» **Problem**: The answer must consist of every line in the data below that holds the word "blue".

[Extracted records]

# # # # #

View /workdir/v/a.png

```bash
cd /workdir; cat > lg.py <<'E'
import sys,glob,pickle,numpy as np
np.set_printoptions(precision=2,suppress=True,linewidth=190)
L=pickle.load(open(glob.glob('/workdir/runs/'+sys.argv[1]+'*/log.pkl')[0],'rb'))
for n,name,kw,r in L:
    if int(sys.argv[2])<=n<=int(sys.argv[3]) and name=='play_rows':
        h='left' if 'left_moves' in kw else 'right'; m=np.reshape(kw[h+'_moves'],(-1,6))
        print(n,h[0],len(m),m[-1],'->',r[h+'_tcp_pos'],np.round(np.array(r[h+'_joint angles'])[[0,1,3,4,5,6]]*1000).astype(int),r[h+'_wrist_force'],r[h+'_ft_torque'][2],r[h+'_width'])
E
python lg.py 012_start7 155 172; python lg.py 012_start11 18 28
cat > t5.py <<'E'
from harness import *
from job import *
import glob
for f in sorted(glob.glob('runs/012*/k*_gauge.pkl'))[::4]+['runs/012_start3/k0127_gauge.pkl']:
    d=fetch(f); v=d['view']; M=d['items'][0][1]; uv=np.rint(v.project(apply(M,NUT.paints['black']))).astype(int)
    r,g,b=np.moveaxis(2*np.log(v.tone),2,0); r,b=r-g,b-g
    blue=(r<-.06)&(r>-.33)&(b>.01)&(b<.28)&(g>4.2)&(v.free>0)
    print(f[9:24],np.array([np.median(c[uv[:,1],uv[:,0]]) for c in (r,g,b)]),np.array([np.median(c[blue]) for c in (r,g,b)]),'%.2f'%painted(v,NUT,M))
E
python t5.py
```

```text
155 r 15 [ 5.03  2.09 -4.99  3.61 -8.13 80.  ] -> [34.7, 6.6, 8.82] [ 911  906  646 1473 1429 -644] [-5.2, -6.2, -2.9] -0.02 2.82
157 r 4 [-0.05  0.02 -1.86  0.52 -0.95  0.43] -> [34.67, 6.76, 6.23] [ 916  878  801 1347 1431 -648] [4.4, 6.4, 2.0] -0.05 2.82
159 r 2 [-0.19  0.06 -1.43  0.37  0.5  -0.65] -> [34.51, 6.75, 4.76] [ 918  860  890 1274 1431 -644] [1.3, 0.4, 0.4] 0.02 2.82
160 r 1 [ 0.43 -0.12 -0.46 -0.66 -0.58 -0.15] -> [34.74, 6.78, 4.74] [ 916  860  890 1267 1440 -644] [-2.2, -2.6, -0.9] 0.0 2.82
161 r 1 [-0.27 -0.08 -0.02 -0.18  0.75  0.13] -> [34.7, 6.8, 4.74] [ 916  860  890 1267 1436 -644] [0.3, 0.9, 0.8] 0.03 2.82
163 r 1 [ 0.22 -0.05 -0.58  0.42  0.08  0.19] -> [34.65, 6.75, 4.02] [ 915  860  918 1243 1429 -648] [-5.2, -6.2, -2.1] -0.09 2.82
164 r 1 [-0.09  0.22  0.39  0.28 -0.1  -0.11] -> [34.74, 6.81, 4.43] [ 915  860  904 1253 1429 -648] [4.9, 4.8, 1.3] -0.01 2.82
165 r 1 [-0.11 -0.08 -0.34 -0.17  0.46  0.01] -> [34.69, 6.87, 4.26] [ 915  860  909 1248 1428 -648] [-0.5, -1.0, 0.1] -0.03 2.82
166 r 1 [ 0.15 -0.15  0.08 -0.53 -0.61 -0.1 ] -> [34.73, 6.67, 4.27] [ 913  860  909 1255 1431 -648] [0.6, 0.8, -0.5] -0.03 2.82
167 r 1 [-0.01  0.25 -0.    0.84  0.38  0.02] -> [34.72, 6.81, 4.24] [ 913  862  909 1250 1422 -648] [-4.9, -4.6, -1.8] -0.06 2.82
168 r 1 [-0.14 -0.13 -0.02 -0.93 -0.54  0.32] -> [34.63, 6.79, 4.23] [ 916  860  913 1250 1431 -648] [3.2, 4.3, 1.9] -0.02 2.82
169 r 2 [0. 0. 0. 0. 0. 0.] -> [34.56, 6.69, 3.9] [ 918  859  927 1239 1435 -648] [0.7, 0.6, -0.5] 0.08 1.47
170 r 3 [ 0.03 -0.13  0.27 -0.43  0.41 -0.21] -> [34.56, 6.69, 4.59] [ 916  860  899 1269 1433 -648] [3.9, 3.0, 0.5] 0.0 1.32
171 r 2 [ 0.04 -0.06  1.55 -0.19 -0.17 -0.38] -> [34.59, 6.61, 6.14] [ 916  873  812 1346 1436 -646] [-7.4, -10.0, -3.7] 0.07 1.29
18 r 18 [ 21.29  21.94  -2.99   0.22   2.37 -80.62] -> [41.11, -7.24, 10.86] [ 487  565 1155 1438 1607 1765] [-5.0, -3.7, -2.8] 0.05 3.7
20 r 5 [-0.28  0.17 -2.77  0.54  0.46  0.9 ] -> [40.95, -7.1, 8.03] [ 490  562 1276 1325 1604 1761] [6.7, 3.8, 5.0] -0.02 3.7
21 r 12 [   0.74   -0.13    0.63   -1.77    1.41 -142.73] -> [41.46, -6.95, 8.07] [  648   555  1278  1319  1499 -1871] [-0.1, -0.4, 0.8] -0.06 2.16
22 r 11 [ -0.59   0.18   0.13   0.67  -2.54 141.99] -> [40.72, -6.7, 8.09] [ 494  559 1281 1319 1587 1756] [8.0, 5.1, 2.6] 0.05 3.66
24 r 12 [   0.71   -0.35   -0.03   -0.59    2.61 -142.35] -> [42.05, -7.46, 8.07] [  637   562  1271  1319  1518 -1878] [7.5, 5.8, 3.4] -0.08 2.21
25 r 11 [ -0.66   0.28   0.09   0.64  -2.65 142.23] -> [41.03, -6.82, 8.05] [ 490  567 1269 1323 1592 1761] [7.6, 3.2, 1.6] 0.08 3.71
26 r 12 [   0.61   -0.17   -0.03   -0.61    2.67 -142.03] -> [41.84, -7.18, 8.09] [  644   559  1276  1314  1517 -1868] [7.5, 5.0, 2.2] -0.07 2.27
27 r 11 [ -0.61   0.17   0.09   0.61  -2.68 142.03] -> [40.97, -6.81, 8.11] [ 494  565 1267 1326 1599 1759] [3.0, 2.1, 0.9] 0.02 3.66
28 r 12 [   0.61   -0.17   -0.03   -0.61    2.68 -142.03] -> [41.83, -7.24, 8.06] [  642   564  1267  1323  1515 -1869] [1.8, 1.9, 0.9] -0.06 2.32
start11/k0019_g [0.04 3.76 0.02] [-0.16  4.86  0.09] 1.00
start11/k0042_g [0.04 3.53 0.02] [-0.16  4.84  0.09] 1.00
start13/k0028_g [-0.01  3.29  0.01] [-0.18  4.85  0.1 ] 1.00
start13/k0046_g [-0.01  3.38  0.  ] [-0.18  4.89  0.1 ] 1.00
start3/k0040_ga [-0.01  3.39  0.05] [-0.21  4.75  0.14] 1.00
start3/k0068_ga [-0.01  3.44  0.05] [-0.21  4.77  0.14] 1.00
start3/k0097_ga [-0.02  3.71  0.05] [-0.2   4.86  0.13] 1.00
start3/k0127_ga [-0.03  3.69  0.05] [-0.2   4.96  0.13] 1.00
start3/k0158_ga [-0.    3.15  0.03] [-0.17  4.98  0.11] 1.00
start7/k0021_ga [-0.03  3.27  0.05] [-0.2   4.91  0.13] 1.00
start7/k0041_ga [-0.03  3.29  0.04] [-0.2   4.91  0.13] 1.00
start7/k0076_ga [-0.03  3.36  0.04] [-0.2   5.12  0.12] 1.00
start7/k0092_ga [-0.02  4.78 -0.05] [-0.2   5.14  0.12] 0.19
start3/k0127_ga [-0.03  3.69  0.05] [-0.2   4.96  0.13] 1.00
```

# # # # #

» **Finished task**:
    blue=(r<-.06)&(r>-.33)&(b>.01)&(b<.28)&(g>4.2)&(v.free>0)
    print(f[9:24],np.array([np.median(c[uv[:,1],uv[:,0]]) for c in (r,g,b)]),np.array([np.median(c[blue]) for c in (r,g,b)]),'%.2f'%painted(v,NUT,M))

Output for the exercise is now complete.